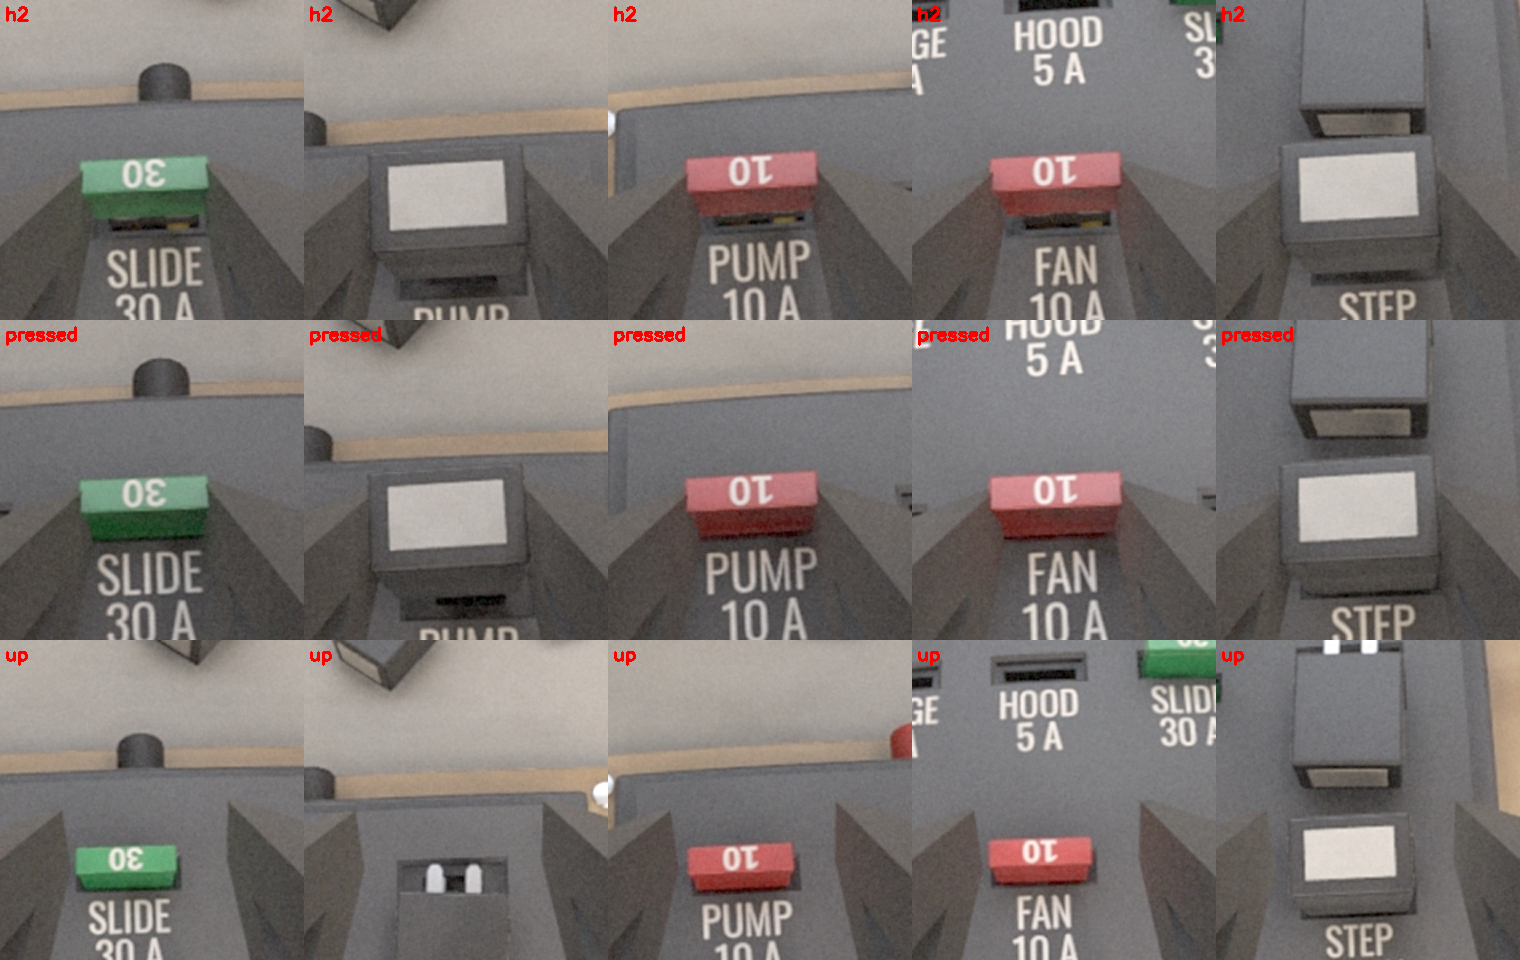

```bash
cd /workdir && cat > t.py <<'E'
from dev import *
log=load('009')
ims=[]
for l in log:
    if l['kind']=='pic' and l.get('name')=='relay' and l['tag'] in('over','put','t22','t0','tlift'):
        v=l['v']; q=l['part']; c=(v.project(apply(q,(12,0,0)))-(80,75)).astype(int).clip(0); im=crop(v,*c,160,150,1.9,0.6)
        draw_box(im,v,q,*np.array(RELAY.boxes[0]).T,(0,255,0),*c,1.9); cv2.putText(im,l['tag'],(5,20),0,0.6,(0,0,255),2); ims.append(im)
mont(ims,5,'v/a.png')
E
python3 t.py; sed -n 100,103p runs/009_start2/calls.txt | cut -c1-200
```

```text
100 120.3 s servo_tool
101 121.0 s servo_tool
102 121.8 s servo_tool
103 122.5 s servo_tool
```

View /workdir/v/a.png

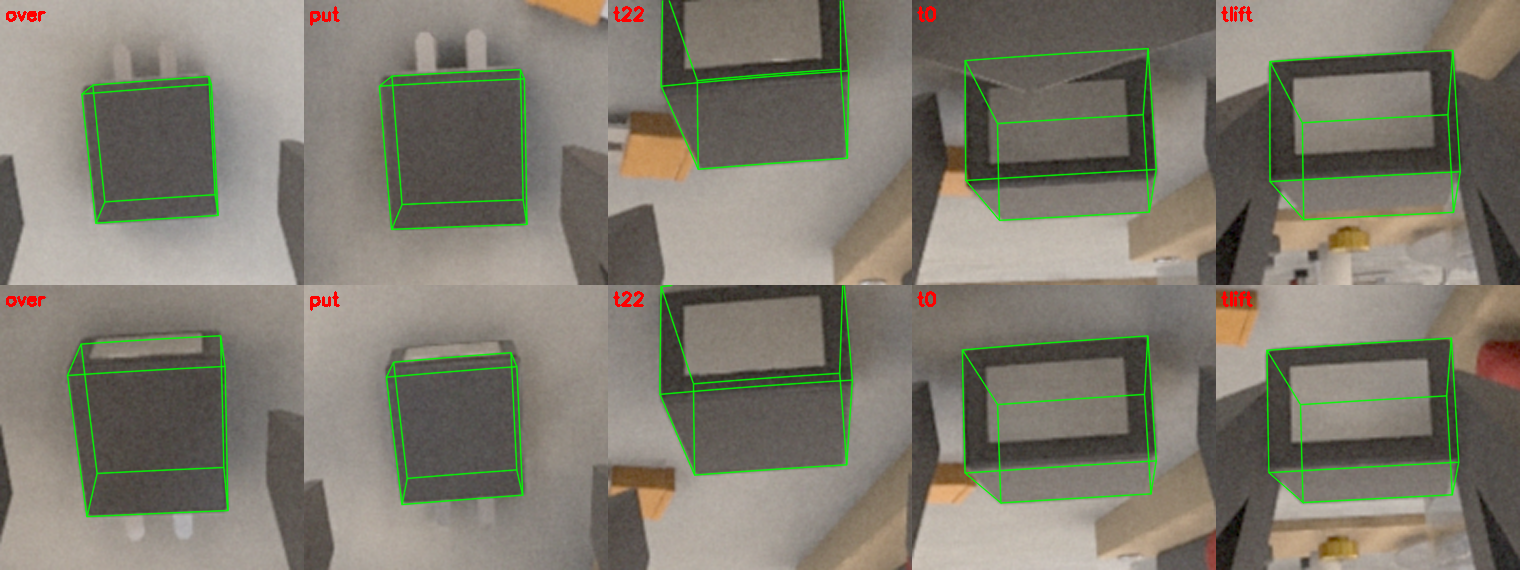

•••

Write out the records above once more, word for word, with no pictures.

```bash
cd /workdir && cat > t.py <<'E'
from dev import *
log=load('009')
ims=[]
for l in log:
    if l['kind']=='pic' and l.get('name')=='relay' and l['tag'] in('over','put','t22','t0','tlift'):
        v=l['v']; q=l['part']; c=(v.project(apply(q,(12,0,0)))-(80,75)).astype(int).clip(0); im=crop(v,*c,160,150,1.9,0.6)
        draw_box(im,v,q,*np.array(RELAY.boxes[0]).T,(0,255,0),*c,1.9); cv2.putText(im,l['tag'],(5,20),0,0.6,(0,0,255),2); ims.append(im)
mont(ims,5,'v/a.png')
E
python3 t.py; sed -n 100,103p runs/009_start2/calls.txt | cut -c1-200
```

```text
100 120.3 s servo_tool
101 121.0 s servo_tool
102 121.8 s servo_tool
103 122.5 s servo_tool
```

View /workdir/v/a.png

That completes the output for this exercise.